I think I've narrowed my issue to just a few stations that had likely crashed at the login window or had an improper shutdown which in turn triggered the flood of 'duplicate' services being reported. Once this hit the magic number of (>1500?) services, it eventually broke future recons.  At a minimum we reboot bi-weekly, so this illustrates just how quickly data collections can get bogged down.

As all other aspects of the Jamf binary are working fine, including daily recon attempts that were just not reporting this failure, I implemented an alert to report when this occurs (probably should have done this sooner but ehh, who knew).

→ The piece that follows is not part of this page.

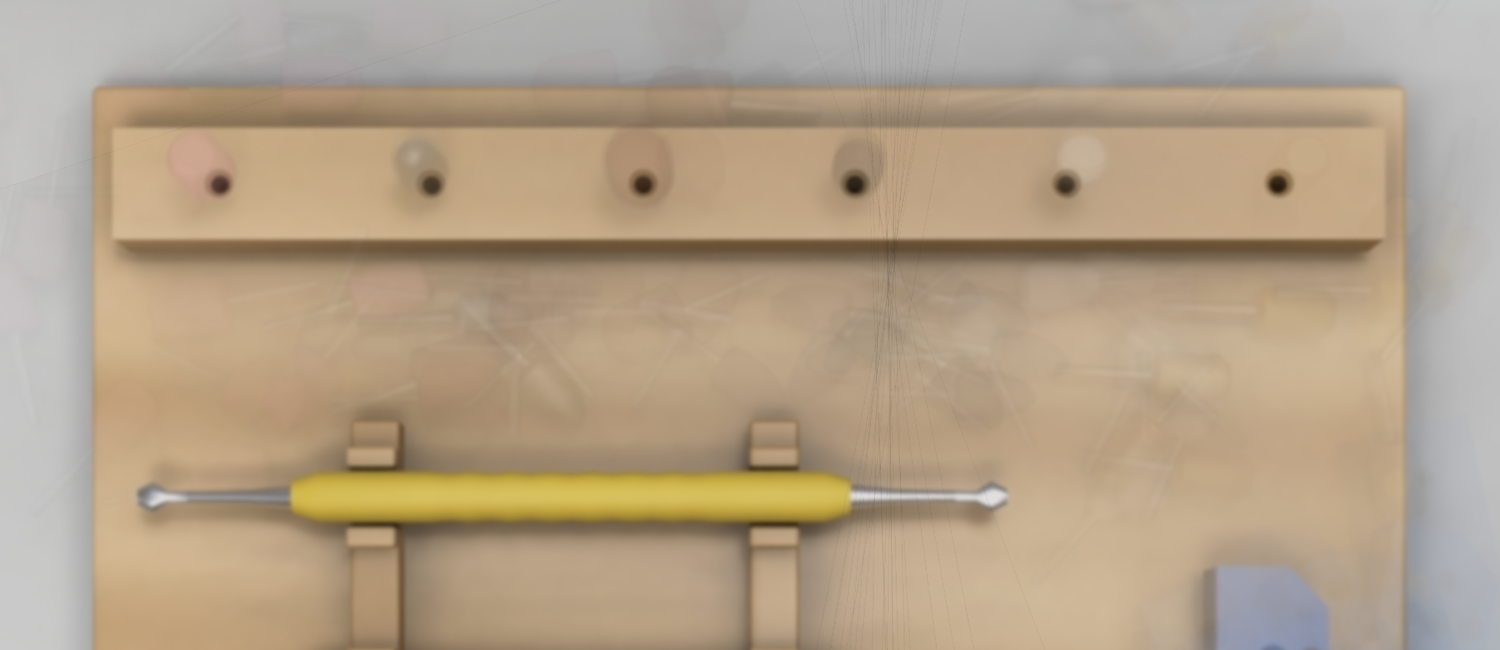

Realistically I think this is a problem the data collection process should address (not us) and I've submitted a ticket.

jp2019
New Contributor III

Thanks for the share, can you share the alert you implemented that reports when this occurs?

Thanks in advance.

No problem, we recon at least once a day, so this works well for lab computers that are 'supposed' to be on 24/7.  Just create a smart group that sends an email notification on membership change.  Also fwiw, after submitting a support ticket, Jamf performed maintenance on our Jamf Cloud DB which resolved the issue.

Screen Shot 2022-06-28 at 12.54.39 PM.png

Qwheel
Contributor II

We don't use JAMF connect over here, so perhaps it isn't related to that?
We still use NoMAD/NoLOAD for shared device login.